Mijn oma is geboren in Polen. In Zgierz, 5 april 1894. Ze had twee geboorte data, want in die tijd hoorde dat deel van Polen bij Rusland. Op haar konfirmationsschein (bewijs van belijdenis/confirmatie) stond 5 april 1994 de datum van de Lutherse kerk, volgens de Gregoriaanse kalender. Op haar paspoort 24 maart 1894 de datum van de Russische overheid, volgens de Juliaanse kalender.

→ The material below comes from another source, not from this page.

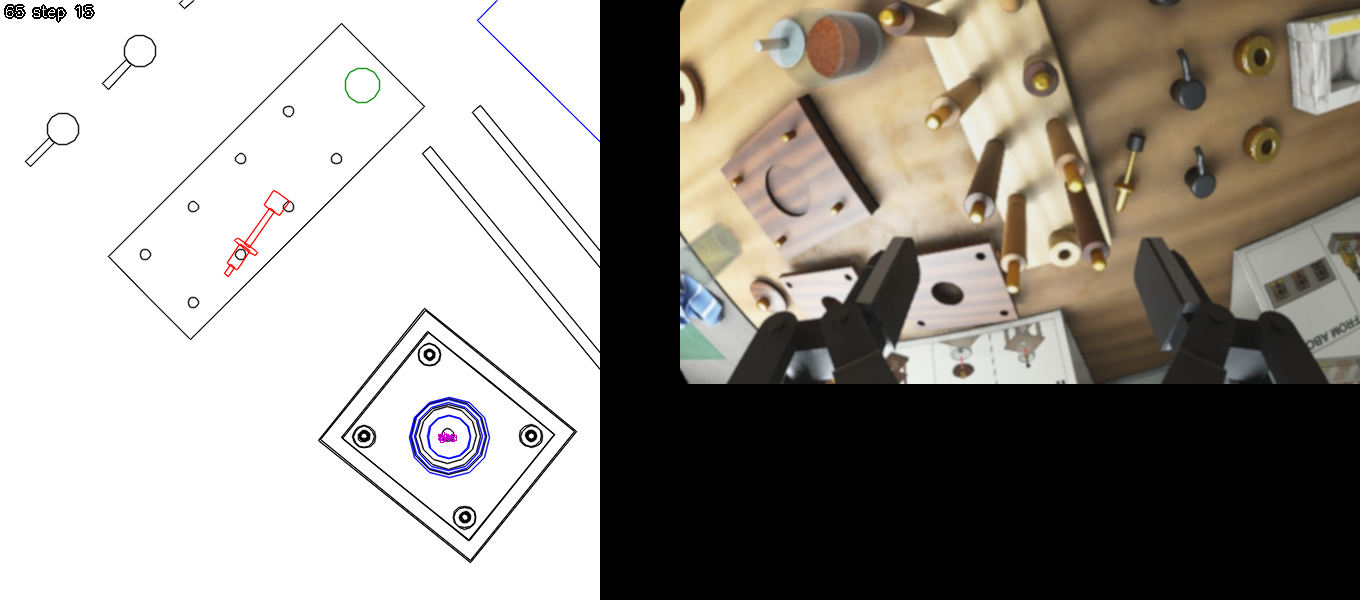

In de eerste wereldoorlog is ze gevlucht. Samen met haar zus, Jenny. In eerste instantie zochten zij hun toevlucht in het Ruhrgebied. Tegen het einde van de oorlog waren de omstandigheden daar slecht. En na de Duitse nederlaag, zijn ze uitgeweken naar Nederlan. Volgens mijn vader kwamen ze uit een rijke familie. Herenboeren. Door het oorlogsgeweld in Polen raakte hun vader alles kwijt. Dat zou nog een keer gebeuren. Vlak voor de eerste wereldoorlog woonde in Zgierz 5.500 mensen die Duits spraken en/of het lutherse geloof aanhingen. Na de eerste wereldoorlog waren dat er nog maar circa 2.500. Mijn oma en tante Jenny waren kennelijk niet de enige inwoners van Zgierz die naar elders zijn uitgeweken.
Beide zusters leerden in Amsterdam hun toekomstige man kennen. Voor Lydia was dat Frits. Frits Jacobus Klaasen, mijn opa. Na haar huwelijk gingen ze in 1921 wonen aan de Borssenburgstraat 20. Vol trots lieten ze een fotograaf hun huis vastleggen. Op een aantal van deze foto’s figureerden ze zelf. Op dit adres is ook mijn vader geboren.
Mijn oma is zich altijd Poolse blijven voelen. Ze hield van Flevoland. De uitgestrekte vlaktes van de Polder herinnerde haar aan Polen.
Toen de crisis zich aandiende verhuisde de familie Klaasen naar Leiden. Naar de Sitterlaan. In Leiden had opa werk. Hij was zetter. Het is hem niet gelukt de hele crisis aan de slag te blijven. Om deze reden moest Oma tijdens de crisis het geld verdienen als naaister. Achter de trapnaaimachine. Een Singer. Deze Singer staat nu als pronkstuk bij mij in de woonkamer.